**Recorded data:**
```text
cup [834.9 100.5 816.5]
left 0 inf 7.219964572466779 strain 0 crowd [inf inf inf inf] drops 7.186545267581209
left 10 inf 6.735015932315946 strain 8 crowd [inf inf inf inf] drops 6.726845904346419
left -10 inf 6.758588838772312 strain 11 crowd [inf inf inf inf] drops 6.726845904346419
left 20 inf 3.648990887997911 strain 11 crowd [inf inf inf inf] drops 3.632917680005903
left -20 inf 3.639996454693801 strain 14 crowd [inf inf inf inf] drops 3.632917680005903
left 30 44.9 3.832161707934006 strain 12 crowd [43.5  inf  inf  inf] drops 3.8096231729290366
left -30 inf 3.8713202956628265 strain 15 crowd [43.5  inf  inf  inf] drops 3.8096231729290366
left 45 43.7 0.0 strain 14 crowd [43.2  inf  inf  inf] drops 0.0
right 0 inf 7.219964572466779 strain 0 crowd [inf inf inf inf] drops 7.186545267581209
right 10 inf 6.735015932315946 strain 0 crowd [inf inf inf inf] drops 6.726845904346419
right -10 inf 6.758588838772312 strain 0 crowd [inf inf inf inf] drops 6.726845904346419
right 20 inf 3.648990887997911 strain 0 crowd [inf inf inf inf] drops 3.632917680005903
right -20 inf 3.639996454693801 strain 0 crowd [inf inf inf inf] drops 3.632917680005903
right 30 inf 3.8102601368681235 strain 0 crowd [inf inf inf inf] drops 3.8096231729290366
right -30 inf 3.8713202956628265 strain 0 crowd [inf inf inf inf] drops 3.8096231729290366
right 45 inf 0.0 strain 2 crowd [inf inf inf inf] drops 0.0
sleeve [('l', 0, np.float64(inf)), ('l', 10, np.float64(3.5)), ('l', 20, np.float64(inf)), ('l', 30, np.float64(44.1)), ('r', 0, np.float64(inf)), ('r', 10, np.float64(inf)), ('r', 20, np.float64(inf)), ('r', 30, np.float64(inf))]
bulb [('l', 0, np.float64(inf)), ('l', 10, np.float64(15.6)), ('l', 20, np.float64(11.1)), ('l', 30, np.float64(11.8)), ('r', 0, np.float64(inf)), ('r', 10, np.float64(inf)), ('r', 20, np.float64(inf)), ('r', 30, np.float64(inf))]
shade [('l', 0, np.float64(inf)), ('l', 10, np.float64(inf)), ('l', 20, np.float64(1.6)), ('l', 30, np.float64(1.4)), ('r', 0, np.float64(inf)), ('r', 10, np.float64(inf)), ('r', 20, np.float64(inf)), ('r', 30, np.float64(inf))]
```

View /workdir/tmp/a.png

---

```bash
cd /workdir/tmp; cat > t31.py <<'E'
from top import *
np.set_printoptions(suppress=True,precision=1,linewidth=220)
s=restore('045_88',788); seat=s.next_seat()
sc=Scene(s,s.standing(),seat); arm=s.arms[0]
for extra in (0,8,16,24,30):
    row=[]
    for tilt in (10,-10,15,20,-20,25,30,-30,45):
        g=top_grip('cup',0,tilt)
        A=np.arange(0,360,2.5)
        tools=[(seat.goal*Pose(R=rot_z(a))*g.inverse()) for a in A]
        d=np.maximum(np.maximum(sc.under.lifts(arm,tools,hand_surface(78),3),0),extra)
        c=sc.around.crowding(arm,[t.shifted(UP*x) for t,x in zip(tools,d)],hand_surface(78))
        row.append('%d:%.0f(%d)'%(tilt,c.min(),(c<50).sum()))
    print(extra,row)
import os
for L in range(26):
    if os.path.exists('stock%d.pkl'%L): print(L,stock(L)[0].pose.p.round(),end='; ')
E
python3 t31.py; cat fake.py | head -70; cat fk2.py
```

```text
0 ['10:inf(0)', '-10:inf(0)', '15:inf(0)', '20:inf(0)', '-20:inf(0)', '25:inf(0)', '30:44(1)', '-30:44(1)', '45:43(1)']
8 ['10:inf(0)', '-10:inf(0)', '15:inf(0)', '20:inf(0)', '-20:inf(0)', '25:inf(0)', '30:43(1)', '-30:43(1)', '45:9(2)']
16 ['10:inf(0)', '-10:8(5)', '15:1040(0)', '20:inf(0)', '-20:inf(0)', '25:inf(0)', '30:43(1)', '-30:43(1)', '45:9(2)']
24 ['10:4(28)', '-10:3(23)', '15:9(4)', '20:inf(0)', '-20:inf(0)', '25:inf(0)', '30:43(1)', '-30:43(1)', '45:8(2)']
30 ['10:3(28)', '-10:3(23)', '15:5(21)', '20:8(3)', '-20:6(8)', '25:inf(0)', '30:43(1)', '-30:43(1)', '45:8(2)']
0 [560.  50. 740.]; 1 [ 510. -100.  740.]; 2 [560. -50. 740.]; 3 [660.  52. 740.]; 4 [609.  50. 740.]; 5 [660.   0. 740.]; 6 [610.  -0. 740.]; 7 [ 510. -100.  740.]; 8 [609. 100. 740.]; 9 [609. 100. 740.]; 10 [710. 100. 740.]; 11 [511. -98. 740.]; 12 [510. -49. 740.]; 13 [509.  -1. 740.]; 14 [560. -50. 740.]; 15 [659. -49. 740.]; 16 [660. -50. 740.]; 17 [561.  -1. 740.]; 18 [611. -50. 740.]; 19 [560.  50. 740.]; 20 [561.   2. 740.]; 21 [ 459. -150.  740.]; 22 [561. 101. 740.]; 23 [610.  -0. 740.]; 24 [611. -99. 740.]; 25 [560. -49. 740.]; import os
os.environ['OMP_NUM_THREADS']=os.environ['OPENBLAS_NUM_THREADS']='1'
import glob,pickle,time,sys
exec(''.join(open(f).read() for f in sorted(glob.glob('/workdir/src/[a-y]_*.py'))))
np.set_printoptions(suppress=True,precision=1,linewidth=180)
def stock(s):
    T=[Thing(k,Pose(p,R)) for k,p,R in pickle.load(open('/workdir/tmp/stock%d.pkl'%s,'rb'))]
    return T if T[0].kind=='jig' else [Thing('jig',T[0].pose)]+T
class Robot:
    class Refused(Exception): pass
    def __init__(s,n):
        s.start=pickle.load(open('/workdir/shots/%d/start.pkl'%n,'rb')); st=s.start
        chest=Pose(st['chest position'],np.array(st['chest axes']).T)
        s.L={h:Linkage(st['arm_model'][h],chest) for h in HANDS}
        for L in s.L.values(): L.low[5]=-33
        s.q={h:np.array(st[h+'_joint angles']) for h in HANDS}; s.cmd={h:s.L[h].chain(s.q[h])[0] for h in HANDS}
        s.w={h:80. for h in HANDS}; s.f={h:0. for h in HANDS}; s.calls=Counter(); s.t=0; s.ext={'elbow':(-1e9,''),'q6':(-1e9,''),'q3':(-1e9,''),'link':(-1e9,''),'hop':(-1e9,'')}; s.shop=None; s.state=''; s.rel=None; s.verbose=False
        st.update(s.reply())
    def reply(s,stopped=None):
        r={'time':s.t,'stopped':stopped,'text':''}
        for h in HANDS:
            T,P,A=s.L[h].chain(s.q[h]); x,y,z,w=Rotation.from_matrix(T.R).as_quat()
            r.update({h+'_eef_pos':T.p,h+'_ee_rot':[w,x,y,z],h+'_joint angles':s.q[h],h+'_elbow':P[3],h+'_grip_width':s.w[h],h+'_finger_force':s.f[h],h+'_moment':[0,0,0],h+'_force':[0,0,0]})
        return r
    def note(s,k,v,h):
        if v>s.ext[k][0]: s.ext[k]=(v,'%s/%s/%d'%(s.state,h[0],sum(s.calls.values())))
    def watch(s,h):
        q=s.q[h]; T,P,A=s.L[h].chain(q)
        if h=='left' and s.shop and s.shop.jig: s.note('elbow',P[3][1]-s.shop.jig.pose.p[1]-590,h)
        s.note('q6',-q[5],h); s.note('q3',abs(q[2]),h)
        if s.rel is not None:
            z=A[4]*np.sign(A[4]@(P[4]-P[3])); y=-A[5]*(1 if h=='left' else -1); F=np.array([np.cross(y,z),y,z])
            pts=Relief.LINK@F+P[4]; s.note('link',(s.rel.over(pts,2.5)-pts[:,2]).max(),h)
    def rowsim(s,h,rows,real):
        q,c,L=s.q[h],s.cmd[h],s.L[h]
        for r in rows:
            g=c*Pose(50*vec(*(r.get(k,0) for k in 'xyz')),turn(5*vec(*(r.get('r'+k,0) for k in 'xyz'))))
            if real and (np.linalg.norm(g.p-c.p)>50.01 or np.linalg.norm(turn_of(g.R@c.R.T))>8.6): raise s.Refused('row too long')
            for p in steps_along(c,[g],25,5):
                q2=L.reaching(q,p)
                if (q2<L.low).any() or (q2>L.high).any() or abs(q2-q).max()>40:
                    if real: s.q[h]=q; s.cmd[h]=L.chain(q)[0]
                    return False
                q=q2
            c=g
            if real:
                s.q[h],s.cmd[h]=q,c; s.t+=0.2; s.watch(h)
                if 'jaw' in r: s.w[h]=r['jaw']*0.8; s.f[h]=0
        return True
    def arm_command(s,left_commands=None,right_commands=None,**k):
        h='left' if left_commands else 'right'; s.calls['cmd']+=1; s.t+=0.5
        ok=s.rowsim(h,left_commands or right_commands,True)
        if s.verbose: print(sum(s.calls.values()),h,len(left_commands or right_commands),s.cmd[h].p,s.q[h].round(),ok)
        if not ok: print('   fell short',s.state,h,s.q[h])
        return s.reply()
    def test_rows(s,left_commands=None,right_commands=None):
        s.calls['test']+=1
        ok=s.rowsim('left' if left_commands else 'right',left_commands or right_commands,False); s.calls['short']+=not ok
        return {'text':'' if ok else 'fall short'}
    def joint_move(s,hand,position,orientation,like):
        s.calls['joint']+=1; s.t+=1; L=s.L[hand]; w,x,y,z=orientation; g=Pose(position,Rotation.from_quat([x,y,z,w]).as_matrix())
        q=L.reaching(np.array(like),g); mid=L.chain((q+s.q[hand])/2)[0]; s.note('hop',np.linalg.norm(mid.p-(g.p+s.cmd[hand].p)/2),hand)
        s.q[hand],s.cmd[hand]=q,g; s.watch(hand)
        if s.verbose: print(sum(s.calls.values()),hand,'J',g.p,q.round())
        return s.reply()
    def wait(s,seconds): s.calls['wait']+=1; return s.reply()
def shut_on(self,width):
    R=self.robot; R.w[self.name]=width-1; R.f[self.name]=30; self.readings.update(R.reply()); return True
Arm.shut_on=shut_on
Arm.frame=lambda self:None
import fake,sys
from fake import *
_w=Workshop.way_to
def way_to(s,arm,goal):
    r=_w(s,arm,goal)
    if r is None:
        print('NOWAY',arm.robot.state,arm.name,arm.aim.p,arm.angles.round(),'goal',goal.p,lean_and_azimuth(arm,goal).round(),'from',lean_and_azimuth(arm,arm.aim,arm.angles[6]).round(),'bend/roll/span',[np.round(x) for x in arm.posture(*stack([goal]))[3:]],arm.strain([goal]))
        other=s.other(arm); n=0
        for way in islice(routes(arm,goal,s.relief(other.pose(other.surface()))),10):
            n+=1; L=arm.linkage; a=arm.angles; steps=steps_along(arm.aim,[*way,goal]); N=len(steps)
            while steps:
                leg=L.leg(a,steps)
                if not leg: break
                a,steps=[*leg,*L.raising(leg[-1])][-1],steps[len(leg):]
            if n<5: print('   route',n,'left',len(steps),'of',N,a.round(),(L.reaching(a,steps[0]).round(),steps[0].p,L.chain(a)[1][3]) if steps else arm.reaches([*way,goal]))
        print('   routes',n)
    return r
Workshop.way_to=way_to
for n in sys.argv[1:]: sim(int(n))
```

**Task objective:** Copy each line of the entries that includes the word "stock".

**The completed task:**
    if os.path.exists('stock%d.pkl'%L): print(L,stock(L)[0].pose.p.round(),end='; ')
def stock(s):
    T=[Thing(k,Pose(p,R)) for k,p,R in pickle.load(open('/workdir/tmp/stock%d.pkl'%s,'rb'))]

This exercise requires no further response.